Points are awarded for responding quickly and correctly; the quicker, the higher the score. At the end of the witness's testimony questions are asked about its substance. By accruing enough points and answering the post-testimony questions correctly, the user may proceed to the next witness. Success at each level allows the viewer to hear the testimony of five witnesses, with the real murderer identified at the fifth level.
All of this roughly reflects the need to make fast and correct decisions at trial, and to recall the important aspects of a witness's testimony. The program seems to have endless permutations so that the questions, testimony and crucial facts change from use to use. The real culprit also changes. You will be glad to hear, however, that your client is always innocent.
The most recent update of Objection! contains an "Explanation" feature which can be accessed after each question. The application of the rule or principle to the particular question is then explained, with citations. Evidentiary issues are given more comprehensive treatment in Mr. Lipson's well written materials which accompany the software.

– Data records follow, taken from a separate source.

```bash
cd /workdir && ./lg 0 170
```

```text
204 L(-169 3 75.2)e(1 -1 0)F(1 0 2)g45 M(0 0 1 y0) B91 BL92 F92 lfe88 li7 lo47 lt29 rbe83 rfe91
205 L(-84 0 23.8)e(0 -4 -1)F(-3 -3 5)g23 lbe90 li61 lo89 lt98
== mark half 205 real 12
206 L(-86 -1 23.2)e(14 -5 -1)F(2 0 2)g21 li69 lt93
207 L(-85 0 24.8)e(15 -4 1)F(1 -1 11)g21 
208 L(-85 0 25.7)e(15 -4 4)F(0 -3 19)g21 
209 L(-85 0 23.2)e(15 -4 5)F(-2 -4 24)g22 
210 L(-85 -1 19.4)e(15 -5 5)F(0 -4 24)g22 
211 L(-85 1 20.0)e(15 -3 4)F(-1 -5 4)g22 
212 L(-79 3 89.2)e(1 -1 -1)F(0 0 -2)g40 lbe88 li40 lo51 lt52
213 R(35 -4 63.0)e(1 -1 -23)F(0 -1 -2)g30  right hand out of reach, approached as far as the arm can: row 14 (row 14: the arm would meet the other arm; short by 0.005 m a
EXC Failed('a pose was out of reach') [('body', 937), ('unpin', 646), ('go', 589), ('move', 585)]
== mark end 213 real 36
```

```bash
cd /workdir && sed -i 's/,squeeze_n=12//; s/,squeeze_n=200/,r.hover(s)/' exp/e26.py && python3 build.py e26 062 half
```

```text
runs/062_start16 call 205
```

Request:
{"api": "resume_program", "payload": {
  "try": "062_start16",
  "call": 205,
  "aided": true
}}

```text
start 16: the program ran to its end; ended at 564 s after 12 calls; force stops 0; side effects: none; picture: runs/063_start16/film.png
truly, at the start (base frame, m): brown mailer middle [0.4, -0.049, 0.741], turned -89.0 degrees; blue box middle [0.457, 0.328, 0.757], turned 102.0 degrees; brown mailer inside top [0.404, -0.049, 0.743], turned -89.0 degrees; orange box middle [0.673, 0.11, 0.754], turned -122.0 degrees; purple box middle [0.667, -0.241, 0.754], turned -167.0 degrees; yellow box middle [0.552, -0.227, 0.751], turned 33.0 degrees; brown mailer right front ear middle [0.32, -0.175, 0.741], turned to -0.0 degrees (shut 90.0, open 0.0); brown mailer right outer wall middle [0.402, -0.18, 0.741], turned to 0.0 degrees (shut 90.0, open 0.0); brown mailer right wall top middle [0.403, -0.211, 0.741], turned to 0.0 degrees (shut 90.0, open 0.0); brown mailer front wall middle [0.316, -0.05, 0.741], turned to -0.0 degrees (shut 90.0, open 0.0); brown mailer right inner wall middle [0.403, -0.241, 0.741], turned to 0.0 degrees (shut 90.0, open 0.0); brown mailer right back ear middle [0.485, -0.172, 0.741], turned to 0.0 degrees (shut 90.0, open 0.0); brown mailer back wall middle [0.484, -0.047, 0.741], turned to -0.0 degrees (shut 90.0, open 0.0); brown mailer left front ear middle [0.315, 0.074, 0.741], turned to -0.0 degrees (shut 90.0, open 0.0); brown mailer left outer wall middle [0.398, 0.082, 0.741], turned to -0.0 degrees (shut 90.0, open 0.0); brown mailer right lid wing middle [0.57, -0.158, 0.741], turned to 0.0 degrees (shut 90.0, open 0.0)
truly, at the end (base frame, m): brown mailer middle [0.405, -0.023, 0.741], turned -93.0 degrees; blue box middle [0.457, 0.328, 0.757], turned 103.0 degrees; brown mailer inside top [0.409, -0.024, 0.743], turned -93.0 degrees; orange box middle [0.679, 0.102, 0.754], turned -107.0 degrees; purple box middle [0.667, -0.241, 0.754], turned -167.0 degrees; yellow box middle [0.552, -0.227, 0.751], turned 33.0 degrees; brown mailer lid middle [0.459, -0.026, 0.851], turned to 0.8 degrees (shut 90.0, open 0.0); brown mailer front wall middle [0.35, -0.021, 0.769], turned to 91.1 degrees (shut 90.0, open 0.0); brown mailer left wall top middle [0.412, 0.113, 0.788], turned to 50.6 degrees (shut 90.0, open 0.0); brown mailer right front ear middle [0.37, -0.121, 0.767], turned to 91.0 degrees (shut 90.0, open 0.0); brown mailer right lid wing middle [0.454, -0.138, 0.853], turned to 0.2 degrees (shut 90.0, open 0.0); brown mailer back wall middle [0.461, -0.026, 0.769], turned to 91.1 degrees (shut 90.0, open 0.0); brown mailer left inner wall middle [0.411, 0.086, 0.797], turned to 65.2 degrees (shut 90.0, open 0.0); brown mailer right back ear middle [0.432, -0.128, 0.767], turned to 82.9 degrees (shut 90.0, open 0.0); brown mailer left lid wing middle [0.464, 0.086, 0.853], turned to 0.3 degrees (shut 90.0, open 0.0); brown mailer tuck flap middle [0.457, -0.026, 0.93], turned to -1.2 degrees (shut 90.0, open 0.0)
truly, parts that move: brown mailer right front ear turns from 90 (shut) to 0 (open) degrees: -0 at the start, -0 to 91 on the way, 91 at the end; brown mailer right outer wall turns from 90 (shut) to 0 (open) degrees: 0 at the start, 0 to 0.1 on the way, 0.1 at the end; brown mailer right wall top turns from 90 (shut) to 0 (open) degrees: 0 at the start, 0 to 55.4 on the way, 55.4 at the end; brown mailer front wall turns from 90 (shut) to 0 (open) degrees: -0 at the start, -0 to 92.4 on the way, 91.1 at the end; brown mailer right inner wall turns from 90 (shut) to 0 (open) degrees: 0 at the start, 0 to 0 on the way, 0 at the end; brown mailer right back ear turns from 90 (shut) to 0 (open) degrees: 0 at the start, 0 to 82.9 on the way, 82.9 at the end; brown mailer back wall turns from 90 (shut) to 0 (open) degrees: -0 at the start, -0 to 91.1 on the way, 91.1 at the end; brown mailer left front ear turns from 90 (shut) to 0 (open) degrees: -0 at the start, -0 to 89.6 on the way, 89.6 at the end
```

A Beta version of a civil Objection! program has just been released. Based on automobile accident lawsuit, it covers documentary, demonstrative and testimonial evidence issues. It appears to match and even surpass the high quality of the original Objection!
Inevitably this kind of program requires a central coordinator. Our office administrator assists in calendaring the events, tracking down information on new resources, making arrangements with outside speakers, and contacting professional organizations. She also makes sure bagels, donuts and the like are available for a morning meeting, or a catered meal at lunch.
Partnership commitment also is essential. Our managing and hiring partners both are integrally involved with the program. All our partners have set aside time to lead educational meetings and otherwise lend assistance. The process itself has added to firm camaraderie and given associate education a needed emphasis among the distractions of our day to day practice.
Investing in associate development is investing in the firm's future. A law firm's single most important asset is the excellence of its lawyers. Any long range plan must address the need to help young lawyers improve themselves.
In-house educational programs help fill that need. Such programs can be cost-effective even for small and medium-sized firms. They also promote firm camaraderie, and recapture some of the benefits of mentoring lost in today's practice.